Die Debatte um das Layer-1-Scaling ist im Grunde ein Problem der Data Availability

Alle streiten über Transaktionen pro Sekunde. Fast niemand spricht darüber, was den Durchsatz tatsächlich begrenzt: die Datenverfügbarkeit.

Eine Blockchain führt nicht nur Transaktionen aus — sie muss die Daten dahinter veröffentlichen, sodass jeder sie verifizieren kann. Diese Daten müssen gespeichert, weitergeleitet und zugänglich gehalten werden. Mit wachsendem Bedarf an Blockspace wird die Veröffentlichung von Daten zum echten Flaschenhals, nicht die Ausführung.

Darum gewann die modulare These an Zugkraft. Projekte wie Celestia und EigenDA behandeln die Datenverfügbarkeit als eigenen Markt — eine separate Schicht mit eigenen Ökonomien, Gebührenstrukturen und einer eigenen Skalierungskurve. Anstatt eine einzige Kette alles machen zu lassen, teilst du die Arbeit auf: Ausführung hier, Konsens dort, Datenverfügbarkeit irgendwo anders.
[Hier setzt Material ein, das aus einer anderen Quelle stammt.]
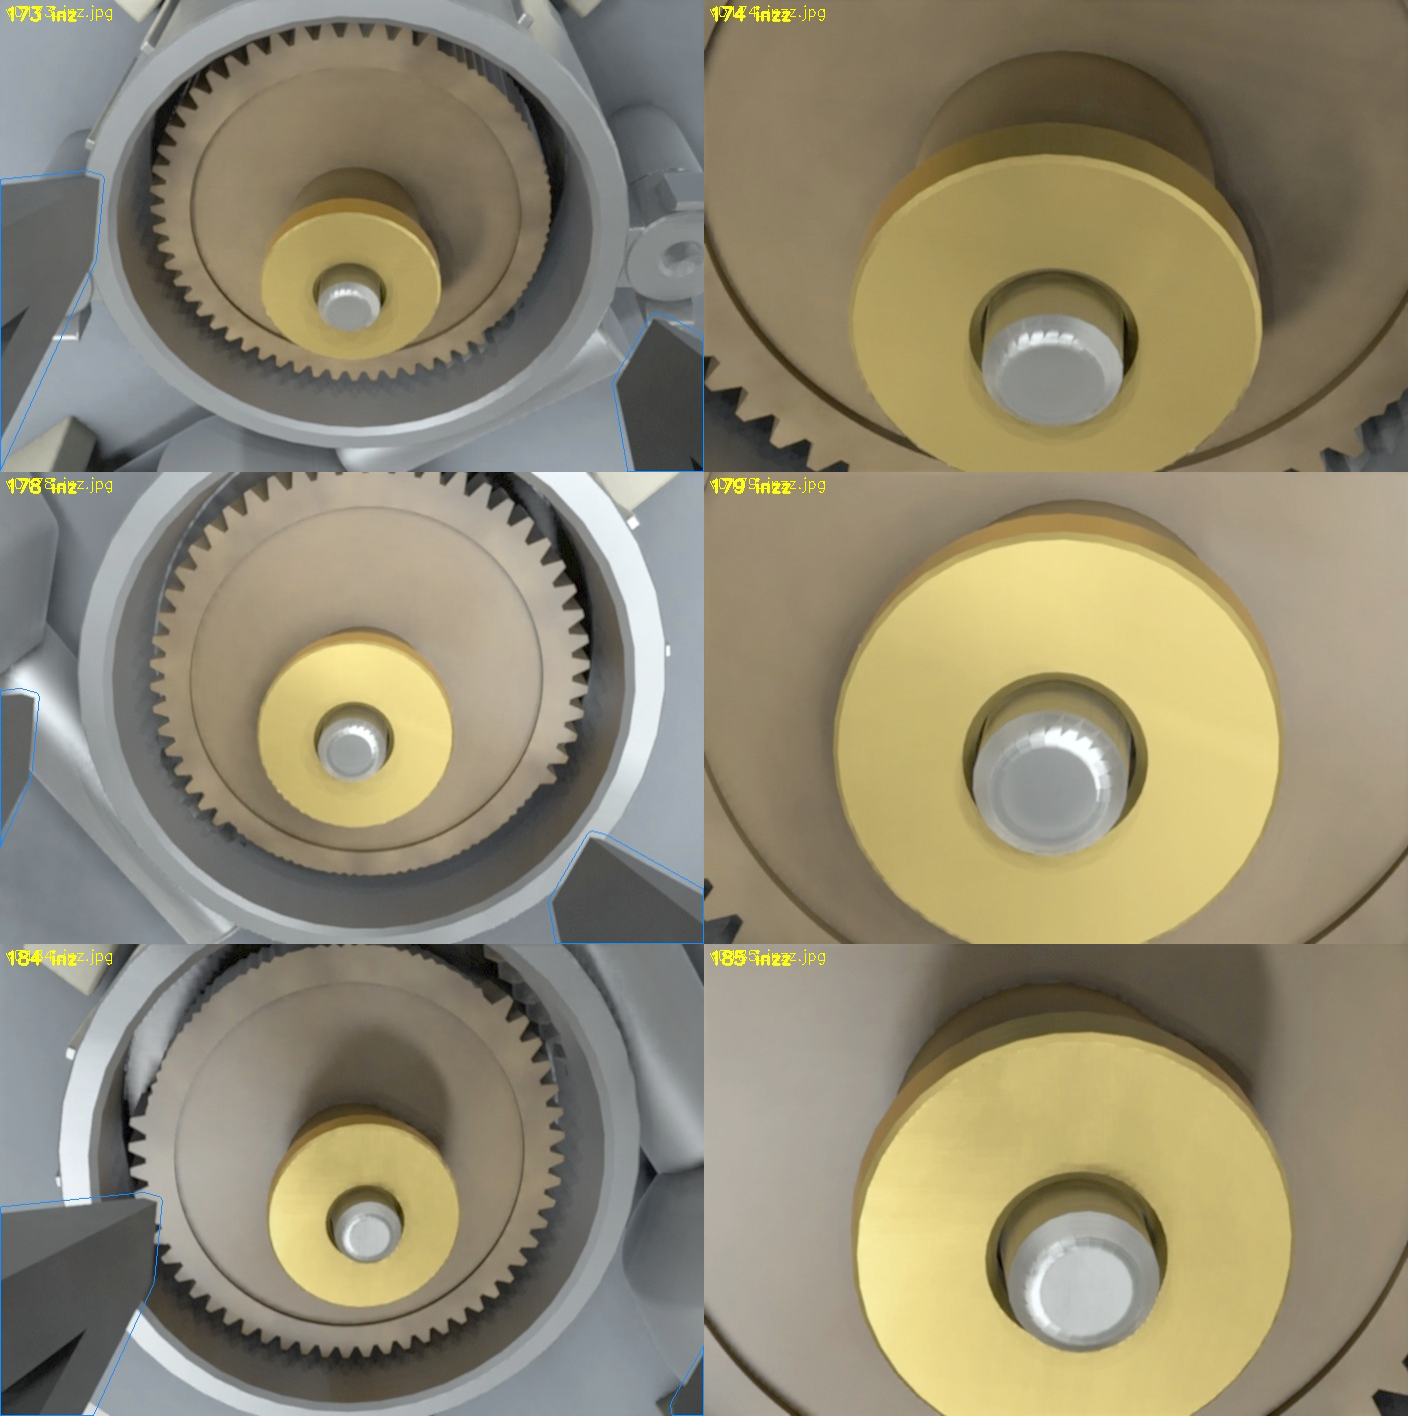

Die Schlussfolgerung ist kontraintuitiv. L1s, die gewinnen, sind nicht zwangsläufig die schnellsten. Es werden diejenigen sein, die die effizientesten Ökonomien für die Datenverfügbarkeit haben. $ETH verstanden das früh mit Danksharding. $SOL nahm den monolithischen Weg und machte ihn mit roher Hardware-Skalierung funktionsfähig. $BNB baut still Infrastruktur, die die DA-Kosten für sein Ökosystem nahezu vernachlässigbar machen könnte.

Beim nächsten Mal, wenn dir jemand sagt, eine Chain habe „100.000 TPS“, frag, wo die Daten liegen. Wenn die Datenverfügbarkeit nur ein Nebengedanke ist, ist die Durchsatz-Zahl Marketing. Wenn sie der Kernentwurf ist, siehst du echtes Scaling.